A couple of months ago, when Matt was offered a plum new role at a video-game studio in London, I immediately dismissed the idea. Sure, it was our dream to live overseas and explore more of the world. It was even in our wedding vows. But when we had Dexter, I mentally shut the gate on that path. We’d assembled our adopted Orlando Family and were looking for bigger houses in the best school districts. Besides, they were only offering a pittance for the move. No, we’d stay here as planned.
But then they offered more, and more, and it was clear that not only was this financially viable, but they really wanted Matt as part of their team and it would be a wonderful boost to his career.

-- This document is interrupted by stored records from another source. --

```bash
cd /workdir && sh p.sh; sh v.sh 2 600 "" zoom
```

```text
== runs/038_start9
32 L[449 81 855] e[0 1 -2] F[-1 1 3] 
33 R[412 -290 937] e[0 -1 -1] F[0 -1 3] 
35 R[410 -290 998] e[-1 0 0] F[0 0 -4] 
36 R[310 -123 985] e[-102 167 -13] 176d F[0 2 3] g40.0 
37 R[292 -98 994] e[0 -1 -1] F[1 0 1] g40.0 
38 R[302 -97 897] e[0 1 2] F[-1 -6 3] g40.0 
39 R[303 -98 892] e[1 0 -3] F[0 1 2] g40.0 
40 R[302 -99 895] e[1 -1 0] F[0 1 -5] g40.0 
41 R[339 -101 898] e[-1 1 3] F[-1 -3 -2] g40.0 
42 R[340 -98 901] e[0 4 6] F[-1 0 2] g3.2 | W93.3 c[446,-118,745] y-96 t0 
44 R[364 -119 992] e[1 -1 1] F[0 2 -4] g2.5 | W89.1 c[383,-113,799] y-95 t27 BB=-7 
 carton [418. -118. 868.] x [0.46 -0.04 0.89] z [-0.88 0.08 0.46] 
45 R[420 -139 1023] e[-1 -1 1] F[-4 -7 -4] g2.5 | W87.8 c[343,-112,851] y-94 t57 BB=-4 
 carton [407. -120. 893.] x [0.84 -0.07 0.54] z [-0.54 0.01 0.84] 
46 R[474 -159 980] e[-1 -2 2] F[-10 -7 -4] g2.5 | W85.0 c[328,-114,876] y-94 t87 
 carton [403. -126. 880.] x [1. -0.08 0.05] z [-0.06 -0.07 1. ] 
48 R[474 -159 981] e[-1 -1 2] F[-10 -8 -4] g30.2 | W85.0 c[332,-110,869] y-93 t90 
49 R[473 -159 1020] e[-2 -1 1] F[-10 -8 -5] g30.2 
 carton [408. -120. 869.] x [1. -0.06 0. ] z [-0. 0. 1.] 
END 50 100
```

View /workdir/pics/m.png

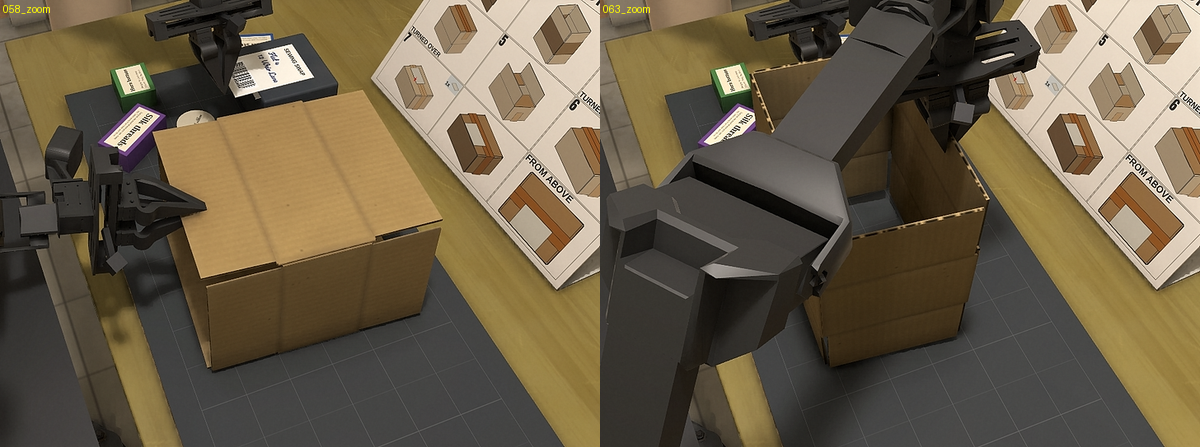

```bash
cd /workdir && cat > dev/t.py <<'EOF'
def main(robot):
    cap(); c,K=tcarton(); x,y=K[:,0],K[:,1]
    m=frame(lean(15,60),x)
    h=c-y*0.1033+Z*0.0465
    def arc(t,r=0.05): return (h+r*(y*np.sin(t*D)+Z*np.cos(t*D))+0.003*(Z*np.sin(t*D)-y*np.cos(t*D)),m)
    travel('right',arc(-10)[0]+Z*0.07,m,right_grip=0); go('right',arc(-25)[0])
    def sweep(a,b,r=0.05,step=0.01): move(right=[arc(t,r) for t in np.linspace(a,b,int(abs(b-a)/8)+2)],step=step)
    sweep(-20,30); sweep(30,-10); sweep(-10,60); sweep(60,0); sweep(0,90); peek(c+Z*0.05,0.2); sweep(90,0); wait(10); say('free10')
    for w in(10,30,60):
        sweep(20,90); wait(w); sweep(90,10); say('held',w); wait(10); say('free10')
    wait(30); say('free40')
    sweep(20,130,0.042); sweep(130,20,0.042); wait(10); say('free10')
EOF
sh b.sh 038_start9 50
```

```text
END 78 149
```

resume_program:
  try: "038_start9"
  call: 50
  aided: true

So every day for a week, we discussed. My pros and cons lists became complicated, with items weighted differently, copious footnotes and hourly edits. Make no mistake: The only reason the decision was so difficult is because of Orlando, its people and its charm. It is our home, and I couldn’t believe we were considering leaving it.

But that is the decision we made.

Ultimately, we determined we simply could not turn down the opportunity to show Dexter more of the world. We’d move to London so our family could learn and grow and explore.

A few days after we made our decision, the Pulse shootings happened. I’m not sure most people are aware of how unusual Watermark is, but independently owned niche publications are incredibly rare, and it’s a testament to the dedication of the staff that Watermark has grown and thrived for nearly 25 years. After the shootings, Team Watermark achieved the impossible and pulled together to create content that I will be proud of for the rest of my life. The experience was horrible, transcendent, and a great, great privilege.

After that, handing over the resignation letter was one of the hardest things I’ve ever had to do.

I know, everyone says this as they’re leaving, but I mean it: I hope this is not goodbye, but instead, see you later. I’ve already pitched several stories to Watermark and I hope to continue to write for this community, because Orlando isn’t just generous and brave and loving – it’s inspiring. You’ve inspired me for eight years and will continue to do so from afar.

Thank you. I’ll miss you. I love you.